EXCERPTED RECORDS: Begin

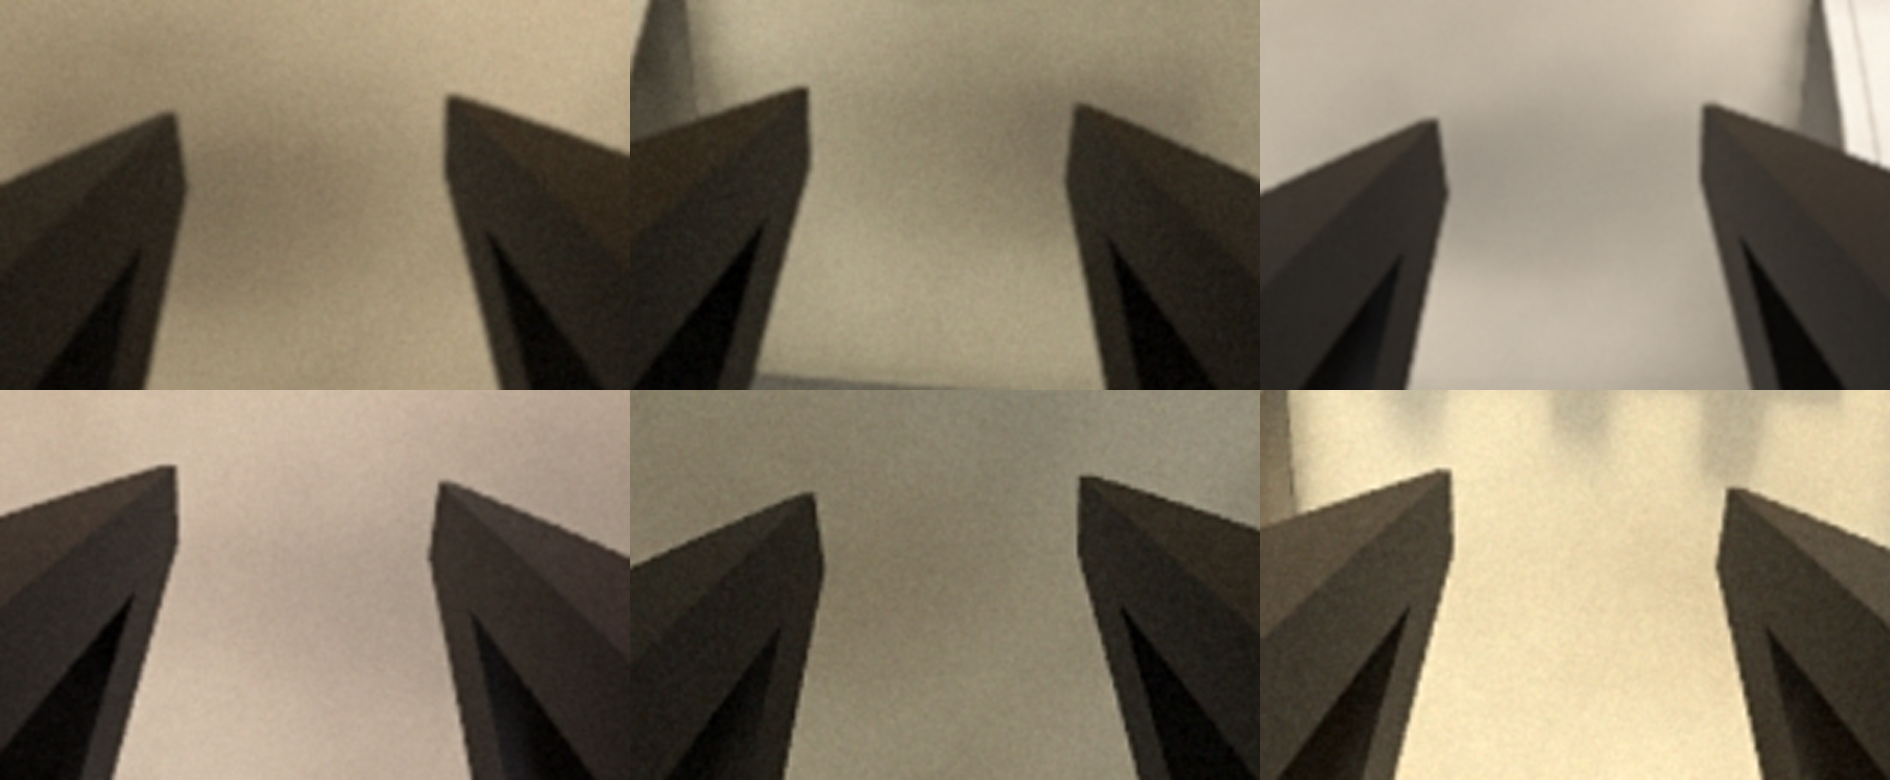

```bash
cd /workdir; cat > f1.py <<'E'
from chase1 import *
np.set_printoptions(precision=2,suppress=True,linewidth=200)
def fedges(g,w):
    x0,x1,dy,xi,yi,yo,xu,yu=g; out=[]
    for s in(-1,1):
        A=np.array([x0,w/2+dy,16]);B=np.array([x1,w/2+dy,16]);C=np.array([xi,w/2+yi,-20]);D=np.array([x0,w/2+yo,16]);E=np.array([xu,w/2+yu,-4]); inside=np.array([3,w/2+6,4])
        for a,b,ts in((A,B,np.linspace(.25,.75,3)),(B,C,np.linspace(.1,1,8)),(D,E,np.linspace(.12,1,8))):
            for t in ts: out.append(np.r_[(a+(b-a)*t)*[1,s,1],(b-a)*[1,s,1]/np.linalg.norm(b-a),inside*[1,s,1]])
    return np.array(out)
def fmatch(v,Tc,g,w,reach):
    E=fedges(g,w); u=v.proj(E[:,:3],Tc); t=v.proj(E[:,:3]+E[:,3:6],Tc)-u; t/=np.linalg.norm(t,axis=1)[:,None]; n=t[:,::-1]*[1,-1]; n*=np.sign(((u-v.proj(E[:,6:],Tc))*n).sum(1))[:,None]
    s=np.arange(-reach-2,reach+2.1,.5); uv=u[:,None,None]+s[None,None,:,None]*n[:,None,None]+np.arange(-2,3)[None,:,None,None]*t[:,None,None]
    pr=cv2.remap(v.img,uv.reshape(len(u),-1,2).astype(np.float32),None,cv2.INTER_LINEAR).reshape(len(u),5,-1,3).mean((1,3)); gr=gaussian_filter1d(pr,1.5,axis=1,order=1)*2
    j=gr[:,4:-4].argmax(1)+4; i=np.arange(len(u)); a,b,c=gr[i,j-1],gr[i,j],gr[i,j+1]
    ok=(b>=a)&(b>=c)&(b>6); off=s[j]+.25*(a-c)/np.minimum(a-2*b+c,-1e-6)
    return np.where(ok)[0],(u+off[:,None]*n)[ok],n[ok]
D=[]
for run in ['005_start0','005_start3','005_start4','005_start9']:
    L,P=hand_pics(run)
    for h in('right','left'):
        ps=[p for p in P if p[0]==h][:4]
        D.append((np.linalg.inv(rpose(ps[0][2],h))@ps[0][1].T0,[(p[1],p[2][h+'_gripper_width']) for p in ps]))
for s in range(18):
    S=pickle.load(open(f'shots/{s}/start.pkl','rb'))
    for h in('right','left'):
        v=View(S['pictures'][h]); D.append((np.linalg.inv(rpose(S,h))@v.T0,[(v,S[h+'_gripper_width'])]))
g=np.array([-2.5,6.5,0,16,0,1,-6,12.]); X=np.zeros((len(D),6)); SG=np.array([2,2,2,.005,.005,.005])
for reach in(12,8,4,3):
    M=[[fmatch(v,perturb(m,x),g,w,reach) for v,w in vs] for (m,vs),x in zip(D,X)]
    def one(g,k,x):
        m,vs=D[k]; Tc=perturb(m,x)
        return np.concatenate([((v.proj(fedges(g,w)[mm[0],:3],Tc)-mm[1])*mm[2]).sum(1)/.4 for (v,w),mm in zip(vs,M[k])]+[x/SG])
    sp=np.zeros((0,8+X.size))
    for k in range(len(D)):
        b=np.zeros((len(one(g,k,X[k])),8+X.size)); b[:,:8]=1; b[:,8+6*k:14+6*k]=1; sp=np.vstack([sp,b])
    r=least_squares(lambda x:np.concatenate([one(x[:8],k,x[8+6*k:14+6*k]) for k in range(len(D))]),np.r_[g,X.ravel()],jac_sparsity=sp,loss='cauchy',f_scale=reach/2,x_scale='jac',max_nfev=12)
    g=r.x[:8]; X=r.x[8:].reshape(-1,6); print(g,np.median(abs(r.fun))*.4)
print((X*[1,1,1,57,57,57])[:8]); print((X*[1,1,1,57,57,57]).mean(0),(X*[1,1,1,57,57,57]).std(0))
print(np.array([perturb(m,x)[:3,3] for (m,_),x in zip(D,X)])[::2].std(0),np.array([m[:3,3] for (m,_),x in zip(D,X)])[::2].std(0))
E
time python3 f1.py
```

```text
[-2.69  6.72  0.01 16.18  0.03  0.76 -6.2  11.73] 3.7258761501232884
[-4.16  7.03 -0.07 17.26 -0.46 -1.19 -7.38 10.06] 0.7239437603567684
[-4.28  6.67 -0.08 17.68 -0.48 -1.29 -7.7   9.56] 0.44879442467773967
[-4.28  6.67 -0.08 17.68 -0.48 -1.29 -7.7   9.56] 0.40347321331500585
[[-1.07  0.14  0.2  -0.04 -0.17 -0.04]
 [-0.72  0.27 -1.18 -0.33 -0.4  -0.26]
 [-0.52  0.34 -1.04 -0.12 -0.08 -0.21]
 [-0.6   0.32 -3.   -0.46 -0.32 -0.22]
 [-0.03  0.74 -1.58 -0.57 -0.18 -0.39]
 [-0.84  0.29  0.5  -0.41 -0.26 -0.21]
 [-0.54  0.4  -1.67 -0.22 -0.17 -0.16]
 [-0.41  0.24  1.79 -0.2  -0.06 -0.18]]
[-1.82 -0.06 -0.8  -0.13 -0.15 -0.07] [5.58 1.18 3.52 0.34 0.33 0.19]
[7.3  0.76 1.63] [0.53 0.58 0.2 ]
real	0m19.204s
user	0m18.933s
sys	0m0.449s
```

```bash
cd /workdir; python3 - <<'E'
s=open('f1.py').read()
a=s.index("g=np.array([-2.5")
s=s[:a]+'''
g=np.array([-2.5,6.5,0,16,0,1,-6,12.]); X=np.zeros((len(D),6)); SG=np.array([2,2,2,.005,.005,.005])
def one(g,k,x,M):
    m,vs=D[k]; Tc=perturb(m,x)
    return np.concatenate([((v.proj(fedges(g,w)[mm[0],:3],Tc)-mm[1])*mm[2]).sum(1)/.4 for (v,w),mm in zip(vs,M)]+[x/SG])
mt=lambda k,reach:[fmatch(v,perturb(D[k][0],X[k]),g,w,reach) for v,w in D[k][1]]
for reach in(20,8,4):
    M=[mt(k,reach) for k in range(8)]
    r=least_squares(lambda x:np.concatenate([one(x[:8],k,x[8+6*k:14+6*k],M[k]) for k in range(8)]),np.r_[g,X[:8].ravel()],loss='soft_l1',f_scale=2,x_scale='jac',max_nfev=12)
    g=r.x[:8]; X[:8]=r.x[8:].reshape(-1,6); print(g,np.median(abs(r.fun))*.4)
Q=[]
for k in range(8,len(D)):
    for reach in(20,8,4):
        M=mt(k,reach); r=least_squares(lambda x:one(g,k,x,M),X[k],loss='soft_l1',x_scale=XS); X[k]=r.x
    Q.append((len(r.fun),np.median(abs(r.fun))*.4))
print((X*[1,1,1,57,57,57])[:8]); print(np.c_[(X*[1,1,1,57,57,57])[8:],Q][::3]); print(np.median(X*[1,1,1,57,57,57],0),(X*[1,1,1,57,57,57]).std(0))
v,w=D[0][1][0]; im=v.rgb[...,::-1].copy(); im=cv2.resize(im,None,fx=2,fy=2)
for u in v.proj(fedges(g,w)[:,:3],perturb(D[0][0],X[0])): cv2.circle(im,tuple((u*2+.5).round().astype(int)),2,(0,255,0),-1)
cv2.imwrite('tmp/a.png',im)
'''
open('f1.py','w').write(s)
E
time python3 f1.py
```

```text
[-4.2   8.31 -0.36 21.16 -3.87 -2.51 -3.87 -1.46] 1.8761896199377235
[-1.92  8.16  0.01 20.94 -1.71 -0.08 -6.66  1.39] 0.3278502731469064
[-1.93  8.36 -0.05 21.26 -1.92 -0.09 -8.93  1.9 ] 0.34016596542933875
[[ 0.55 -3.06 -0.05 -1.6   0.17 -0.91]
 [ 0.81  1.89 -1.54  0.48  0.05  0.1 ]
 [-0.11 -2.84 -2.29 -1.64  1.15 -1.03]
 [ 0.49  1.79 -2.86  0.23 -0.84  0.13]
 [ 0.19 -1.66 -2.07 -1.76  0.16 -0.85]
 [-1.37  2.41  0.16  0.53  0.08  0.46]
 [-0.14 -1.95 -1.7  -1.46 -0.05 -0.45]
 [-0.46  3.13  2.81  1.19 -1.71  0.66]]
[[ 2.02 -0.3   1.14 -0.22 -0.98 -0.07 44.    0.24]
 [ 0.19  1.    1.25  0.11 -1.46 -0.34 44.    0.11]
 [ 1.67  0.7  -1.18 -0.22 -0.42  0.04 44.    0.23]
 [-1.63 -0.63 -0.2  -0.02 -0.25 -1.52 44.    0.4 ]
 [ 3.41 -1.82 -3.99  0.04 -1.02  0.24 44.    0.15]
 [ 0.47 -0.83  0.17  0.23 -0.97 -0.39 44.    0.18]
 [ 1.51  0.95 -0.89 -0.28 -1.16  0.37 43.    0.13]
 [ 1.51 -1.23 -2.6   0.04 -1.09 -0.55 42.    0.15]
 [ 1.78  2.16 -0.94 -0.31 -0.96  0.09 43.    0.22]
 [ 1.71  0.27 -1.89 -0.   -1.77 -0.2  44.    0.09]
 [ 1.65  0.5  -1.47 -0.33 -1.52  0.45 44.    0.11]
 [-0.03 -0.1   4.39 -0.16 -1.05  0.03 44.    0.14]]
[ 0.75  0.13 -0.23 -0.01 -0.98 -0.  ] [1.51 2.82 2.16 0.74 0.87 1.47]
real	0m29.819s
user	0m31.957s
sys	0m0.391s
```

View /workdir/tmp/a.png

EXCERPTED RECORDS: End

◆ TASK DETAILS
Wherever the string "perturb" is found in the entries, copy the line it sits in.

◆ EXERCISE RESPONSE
    M=[[fmatch(v,perturb(m,x),g,w,reach) for v,w in vs] for (m,vs),x in zip(D,X)]
        m,vs=D[k]; Tc=perturb(m,x)
print(np.array([perturb(m,x)[:3,3] for (m,_),x in zip(D,X)])[::2].std(0),np.array([m[:3,3] for (m,_),x in zip(D,X)])[::2].std(0))
    m,vs=D[k]; Tc=perturb(m,x)
mt=lambda k,reach:[fmatch(v,perturb(D[k][0],X[k]),g,w,reach) for v,w in D[k][1]]
for u in v.proj(fedges(g,w)[:,:3],perturb(D[0][0],X[0])): cv2.circle(im,tuple((u*2+.5).round().astype(int)),2,(0,255,0),-1)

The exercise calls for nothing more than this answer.